6. Conclusions and Future Works

This research highlights the importance of lightweight and secure encryption techniques that uphold the core principles of confidentiality, integrity, and availability (CIA) for safeguarding medical images. A novel two-phase cryptographic system was proposed, where the first phase encrypts non-diagonal blocks using XOR operations with diagonal blocks to achieve fast and efficient encryption. The second phase applies an enhanced AES in Cipher Block Chaining (AES-CBC) mode to the diagonal blocks, ensuring robust data authentication and enhancing overall security. This combination provides a balanced approach that reduces computational overhead while maintaining a high level of protection.

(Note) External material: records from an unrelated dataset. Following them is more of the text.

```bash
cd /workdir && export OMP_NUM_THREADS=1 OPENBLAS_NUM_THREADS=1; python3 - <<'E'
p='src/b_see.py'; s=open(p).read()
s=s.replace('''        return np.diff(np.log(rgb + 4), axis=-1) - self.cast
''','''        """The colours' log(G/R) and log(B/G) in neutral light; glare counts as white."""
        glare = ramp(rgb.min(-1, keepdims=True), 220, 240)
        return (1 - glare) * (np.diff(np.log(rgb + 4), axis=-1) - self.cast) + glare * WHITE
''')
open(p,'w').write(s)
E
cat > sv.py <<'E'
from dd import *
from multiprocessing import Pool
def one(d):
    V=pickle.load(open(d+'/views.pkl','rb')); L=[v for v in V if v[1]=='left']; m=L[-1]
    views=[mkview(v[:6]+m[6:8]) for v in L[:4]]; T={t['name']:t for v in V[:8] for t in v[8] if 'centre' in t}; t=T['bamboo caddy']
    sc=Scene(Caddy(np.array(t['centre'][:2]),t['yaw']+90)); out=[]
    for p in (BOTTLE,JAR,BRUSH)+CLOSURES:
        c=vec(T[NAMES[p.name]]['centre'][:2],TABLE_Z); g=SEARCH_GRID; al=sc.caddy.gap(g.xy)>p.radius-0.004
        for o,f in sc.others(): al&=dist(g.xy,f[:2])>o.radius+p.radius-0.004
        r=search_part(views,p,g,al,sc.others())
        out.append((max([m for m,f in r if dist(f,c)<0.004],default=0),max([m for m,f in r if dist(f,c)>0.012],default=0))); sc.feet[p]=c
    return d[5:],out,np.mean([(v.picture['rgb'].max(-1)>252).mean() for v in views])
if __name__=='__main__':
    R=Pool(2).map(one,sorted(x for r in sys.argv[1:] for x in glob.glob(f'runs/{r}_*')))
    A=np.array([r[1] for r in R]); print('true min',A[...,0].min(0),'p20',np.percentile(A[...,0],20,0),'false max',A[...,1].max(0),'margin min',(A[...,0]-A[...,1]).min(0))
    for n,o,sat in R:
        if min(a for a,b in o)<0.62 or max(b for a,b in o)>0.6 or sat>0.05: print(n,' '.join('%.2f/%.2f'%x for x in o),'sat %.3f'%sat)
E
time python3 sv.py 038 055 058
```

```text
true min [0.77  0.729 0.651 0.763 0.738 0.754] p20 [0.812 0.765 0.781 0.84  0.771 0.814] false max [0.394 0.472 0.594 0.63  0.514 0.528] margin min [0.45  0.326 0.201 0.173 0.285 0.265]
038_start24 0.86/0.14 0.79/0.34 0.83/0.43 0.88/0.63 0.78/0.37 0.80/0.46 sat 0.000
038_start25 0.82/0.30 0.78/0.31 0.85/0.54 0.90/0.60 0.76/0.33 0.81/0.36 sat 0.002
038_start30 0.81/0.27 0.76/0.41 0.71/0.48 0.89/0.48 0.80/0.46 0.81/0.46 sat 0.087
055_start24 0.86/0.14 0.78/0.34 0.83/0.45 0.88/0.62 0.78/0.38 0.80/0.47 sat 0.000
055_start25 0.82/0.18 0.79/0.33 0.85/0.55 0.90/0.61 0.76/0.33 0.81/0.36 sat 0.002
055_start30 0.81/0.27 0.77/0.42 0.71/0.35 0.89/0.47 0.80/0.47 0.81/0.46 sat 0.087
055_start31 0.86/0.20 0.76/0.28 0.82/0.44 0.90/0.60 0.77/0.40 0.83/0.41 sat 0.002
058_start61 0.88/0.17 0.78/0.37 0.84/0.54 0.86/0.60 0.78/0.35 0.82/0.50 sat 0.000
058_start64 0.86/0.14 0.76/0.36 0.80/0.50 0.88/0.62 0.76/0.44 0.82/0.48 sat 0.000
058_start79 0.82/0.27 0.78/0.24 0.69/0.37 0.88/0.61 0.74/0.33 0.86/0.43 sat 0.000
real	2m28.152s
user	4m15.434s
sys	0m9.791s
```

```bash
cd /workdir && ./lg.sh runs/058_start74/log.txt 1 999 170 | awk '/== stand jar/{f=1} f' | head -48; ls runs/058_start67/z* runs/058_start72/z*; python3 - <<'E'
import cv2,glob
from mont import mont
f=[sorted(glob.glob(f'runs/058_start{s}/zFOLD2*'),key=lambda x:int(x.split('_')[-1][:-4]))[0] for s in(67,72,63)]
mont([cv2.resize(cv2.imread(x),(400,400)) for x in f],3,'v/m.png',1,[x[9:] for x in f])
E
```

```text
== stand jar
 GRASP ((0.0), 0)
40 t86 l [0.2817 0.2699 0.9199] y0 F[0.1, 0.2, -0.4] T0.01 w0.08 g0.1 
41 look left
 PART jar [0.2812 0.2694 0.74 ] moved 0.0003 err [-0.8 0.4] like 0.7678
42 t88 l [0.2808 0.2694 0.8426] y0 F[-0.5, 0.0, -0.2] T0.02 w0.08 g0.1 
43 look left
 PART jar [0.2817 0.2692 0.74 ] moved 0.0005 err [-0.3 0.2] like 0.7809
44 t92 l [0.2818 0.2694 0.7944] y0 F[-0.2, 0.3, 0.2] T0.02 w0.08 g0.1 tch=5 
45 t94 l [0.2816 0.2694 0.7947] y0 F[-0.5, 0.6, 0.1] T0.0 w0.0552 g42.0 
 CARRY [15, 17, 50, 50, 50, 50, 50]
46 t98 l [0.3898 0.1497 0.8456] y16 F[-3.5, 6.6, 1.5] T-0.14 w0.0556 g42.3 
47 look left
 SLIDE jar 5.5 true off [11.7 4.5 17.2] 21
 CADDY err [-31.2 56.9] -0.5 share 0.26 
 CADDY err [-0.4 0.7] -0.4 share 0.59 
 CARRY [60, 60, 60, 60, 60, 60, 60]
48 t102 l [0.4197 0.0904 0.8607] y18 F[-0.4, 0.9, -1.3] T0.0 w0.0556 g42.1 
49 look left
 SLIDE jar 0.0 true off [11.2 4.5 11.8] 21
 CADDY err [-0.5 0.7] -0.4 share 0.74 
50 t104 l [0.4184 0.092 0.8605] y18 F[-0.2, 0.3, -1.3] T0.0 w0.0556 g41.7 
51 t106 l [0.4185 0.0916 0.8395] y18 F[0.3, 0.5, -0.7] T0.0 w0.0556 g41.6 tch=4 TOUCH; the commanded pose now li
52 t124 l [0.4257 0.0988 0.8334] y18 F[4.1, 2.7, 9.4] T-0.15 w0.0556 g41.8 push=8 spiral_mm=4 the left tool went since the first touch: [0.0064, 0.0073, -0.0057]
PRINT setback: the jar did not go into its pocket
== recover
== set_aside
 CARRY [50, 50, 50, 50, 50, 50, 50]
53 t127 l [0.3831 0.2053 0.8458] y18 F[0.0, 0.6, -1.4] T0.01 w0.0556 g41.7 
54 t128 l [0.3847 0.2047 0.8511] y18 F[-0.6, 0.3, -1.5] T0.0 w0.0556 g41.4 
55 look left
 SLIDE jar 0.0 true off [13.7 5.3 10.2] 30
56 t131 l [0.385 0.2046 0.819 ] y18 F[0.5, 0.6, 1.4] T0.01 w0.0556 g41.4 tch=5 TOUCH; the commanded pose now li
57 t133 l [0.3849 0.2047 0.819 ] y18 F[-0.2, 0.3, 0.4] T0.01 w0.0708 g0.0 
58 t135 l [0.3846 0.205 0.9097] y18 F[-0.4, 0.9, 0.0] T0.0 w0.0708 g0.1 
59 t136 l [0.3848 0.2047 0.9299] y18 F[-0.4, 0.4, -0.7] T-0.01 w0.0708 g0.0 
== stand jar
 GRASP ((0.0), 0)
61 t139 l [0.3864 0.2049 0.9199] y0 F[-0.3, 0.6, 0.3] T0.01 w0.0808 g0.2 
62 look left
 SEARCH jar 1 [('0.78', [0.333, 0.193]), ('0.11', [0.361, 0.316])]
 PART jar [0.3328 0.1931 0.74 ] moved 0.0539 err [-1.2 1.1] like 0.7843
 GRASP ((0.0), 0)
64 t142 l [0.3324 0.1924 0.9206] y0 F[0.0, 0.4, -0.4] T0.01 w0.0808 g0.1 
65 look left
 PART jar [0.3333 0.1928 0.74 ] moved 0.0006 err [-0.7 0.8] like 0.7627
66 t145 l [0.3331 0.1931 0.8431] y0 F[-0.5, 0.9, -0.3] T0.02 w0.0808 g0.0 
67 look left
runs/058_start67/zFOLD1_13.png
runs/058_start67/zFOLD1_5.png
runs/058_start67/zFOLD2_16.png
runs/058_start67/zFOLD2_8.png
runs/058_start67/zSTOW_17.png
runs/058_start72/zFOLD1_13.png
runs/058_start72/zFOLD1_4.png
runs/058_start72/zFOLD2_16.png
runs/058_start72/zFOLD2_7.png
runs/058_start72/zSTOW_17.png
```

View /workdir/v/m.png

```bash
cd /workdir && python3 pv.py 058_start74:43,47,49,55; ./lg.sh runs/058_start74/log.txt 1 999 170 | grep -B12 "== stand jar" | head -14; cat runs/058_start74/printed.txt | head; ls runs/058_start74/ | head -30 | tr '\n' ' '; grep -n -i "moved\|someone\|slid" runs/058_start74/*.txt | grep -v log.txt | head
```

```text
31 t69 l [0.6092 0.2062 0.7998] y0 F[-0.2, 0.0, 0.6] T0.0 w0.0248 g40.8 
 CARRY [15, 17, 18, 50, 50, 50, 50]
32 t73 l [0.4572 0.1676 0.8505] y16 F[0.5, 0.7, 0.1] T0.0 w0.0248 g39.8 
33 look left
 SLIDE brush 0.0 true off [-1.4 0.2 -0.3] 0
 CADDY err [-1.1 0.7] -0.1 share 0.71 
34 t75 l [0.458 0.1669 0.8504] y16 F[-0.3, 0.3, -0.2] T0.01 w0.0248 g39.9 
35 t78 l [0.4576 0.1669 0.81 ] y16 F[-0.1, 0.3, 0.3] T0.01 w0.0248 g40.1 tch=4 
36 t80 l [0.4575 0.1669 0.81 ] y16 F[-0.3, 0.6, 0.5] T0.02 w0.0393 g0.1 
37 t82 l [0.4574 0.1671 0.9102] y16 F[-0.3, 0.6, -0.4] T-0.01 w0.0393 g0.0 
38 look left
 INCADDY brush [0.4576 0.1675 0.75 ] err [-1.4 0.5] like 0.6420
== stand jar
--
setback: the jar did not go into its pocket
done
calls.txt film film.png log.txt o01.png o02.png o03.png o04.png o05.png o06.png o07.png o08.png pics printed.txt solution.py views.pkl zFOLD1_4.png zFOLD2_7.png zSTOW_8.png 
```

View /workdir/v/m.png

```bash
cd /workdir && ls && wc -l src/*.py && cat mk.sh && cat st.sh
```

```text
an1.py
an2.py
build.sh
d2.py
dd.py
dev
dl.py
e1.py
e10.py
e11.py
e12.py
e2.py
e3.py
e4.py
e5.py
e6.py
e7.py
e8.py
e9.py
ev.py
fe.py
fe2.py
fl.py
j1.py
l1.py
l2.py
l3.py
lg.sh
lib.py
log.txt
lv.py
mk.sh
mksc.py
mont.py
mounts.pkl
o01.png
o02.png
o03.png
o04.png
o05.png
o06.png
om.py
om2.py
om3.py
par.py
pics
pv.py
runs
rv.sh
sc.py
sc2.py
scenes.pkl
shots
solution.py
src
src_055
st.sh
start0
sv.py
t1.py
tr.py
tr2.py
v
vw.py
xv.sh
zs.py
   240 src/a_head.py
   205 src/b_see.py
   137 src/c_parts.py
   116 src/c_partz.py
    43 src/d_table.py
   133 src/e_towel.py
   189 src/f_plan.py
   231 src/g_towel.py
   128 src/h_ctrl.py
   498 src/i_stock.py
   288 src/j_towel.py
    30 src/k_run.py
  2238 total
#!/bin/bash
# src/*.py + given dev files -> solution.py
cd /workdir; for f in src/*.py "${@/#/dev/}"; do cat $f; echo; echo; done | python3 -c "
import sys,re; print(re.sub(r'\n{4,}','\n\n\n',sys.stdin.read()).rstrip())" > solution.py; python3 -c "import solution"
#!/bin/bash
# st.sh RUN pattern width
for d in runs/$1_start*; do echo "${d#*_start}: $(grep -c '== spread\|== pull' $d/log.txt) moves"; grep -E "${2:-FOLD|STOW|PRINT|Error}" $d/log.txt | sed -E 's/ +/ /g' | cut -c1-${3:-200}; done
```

The proposed method significantly advances state-of-the-art image encryption by introducing a selective encryption scheme that targets only parts of the image, thereby reducing processing time without compromising security. This hybrid approach minimizes the limitations of traditional full-image encryption methods by incorporating authentication tags and optimizing the usage of AES-CBC. The system was rigorously evaluated through various performance metrics, including histogram consistency, adjacent pixel correlation analysis, information entropy NPCR, UACI, MSE, PSNR, and time complexity. The results demonstrate that the proposed approach outperforms existing solutions in terms of reliability, efficiency, and suitability for medical applications based on IoT. Future work may explore extending this methodology using stream cipher alternatives or lightweight algorithms such as PRESENT to further improve performance and adaptability in constrained environments.